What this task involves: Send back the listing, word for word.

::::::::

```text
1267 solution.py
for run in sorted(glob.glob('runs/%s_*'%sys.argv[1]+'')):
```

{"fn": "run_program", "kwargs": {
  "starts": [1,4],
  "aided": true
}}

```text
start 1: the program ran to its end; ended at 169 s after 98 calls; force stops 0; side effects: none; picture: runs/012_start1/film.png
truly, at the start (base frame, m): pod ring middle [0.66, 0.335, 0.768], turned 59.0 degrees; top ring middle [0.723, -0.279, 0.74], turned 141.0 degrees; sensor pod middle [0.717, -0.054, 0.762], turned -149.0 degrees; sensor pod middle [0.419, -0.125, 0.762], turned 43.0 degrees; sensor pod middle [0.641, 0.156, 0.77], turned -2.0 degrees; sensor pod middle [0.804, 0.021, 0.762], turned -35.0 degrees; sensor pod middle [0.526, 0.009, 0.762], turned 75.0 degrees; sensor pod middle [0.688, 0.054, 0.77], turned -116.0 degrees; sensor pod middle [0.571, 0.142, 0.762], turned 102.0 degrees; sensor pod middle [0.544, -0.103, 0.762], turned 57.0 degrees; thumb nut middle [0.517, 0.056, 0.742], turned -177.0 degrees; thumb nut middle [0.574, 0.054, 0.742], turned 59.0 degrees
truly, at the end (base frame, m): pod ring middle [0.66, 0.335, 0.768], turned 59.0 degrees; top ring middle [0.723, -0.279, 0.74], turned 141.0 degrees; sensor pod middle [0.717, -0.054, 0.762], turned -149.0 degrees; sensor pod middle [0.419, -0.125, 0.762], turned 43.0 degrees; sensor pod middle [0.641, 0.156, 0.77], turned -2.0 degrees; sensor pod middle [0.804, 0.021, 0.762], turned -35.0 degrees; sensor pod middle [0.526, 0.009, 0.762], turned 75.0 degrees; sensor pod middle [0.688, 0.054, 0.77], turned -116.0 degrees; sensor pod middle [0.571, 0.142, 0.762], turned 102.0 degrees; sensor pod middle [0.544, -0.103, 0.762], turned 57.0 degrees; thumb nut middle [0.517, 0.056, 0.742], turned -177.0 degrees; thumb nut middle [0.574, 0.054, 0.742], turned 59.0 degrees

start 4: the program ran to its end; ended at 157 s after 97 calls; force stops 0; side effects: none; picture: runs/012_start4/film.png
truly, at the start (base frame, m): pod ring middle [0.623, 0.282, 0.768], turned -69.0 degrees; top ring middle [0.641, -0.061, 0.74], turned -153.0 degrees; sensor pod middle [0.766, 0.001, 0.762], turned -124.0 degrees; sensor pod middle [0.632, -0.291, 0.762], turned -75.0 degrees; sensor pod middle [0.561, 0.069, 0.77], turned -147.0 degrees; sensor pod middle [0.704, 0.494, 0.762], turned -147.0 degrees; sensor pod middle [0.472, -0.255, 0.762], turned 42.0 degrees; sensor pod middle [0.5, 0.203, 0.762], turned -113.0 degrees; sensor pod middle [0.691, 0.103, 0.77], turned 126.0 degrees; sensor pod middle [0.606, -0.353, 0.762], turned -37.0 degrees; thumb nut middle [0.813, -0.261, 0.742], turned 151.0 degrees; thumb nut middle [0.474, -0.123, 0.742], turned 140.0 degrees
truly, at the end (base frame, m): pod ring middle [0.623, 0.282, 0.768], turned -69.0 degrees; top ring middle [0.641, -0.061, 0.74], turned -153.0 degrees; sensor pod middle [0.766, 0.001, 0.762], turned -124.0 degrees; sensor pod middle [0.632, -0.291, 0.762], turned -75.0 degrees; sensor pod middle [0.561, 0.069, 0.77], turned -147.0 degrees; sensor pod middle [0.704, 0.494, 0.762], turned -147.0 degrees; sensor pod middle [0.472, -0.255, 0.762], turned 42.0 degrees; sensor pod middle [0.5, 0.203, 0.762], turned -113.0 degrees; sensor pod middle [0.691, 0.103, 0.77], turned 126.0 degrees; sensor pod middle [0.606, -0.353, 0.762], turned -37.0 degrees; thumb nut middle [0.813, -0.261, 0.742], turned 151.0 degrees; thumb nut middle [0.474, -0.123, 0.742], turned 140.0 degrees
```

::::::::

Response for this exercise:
```text
1267 solution.py
for run in sorted(glob.glob('runs/%s_*'%sys.argv[1]+'')):
```

{"fn": "run_program", "kwargs": {
  "starts": [1,4],
  "aided": true
}}

```text
start 1: the program ran to its end; ended at 169 s after 98 calls; force stops 0; side effects: none; picture: runs/012_start1/film.png
truly, at the start (base frame, m): pod ring middle [0.66, 0.335, 0.768], turned 59.0 degrees; top ring middle [0.723, -0.279, 0.74], turned 141.0 degrees; sensor pod middle [0.717, -0.054, 0.762], turned -149.0 degrees; sensor pod middle [0.419, -0.125, 0.762], turned 43.0 degrees; sensor pod middle [0.641, 0.156, 0.77], turned -2.0 degrees; sensor pod middle [0.804, 0.021, 0.762], turned -35.0 degrees; sensor pod middle [0.526, 0.009, 0.762], turned 75.0 degrees; sensor pod middle [0.688, 0.054, 0.77], turned -116.0 degrees; sensor pod middle [0.571, 0.142, 0.762], turned 102.0 degrees; sensor pod middle [0.544, -0.103, 0.762], turned 57.0 degrees; thumb nut middle [0.517, 0.056, 0.742], turned -177.0 degrees; thumb nut middle [0.574, 0.054, 0.742], turned 59.0 degrees
truly, at the end (base frame, m): pod ring middle [0.66, 0.335, 0.768], turned 59.0 degrees; top ring middle [0.723, -0.279, 0.74], turned 141.0 degrees; sensor pod middle [0.717, -0.054, 0.762], turned -149.0 degrees; sensor pod middle [0.419, -0.125, 0.762], turned 43.0 degrees; sensor pod middle [0.641, 0.156, 0.77], turned -2.0 degrees; sensor pod middle [0.804, 0.021, 0.762], turned -35.0 degrees; sensor pod middle [0.526, 0.009, 0.762], turned 75.0 degrees; sensor pod middle [0.688, 0.054, 0.77], turned -116.0 degrees; sensor pod middle [0.571, 0.142, 0.762], turned 102.0 degrees; sensor pod middle [0.544, -0.103, 0.762], turned 57.0 degrees; thumb nut middle [0.517, 0.056, 0.742], turned -177.0 degrees; thumb nut middle [0.574, 0.054, 0.742], turned 59.0 degrees

start 4: the program ran to its end; ended at 157 s after 97 calls; force stops 0; side effects: none; picture: runs/012_start4/film.png
truly, at the start (base frame, m): pod ring middle [0.623, 0.282, 0.768], turned -69.0 degrees; top ring middle [0.641, -0.061, 0.74], turned -153.0 degrees; sensor pod middle [0.766, 0.001, 0.762], turned -124.0 degrees; sensor pod middle [0.632, -0.291, 0.762], turned -75.0 degrees; sensor pod middle [0.561, 0.069, 0.77], turned -147.0 degrees; sensor pod middle [0.704, 0.494, 0.762], turned -147.0 degrees; sensor pod middle [0.472, -0.255, 0.762], turned 42.0 degrees; sensor pod middle [0.5, 0.203, 0.762], turned -113.0 degrees; sensor pod middle [0.691, 0.103, 0.77], turned 126.0 degrees; sensor pod middle [0.606, -0.353, 0.762], turned -37.0 degrees; thumb nut middle [0.813, -0.261, 0.742], turned 151.0 degrees; thumb nut middle [0.474, -0.123, 0.742], turned 140.0 degrees
truly, at the end (base frame, m): pod ring middle [0.623, 0.282, 0.768], turned -69.0 degrees; top ring middle [0.641, -0.061, 0.74], turned -153.0 degrees; sensor pod middle [0.766, 0.001, 0.762], turned -124.0 degrees; sensor pod middle [0.632, -0.291, 0.762], turned -75.0 degrees; sensor pod middle [0.561, 0.069, 0.77], turned -147.0 degrees; sensor pod middle [0.704, 0.494, 0.762], turned -147.0 degrees; sensor pod middle [0.472, -0.255, 0.762], turned 42.0 degrees; sensor pod middle [0.5, 0.203, 0.762], turned -113.0 degrees; sensor pod middle [0.691, 0.103, 0.77], turned 126.0 degrees; sensor pod middle [0.606, -0.353, 0.762], turned -37.0 degrees; thumb nut middle [0.813, -0.261, 0.742], turned 151.0 degrees; thumb nut middle [0.474, -0.123, 0.742], turned 140.0 degrees
```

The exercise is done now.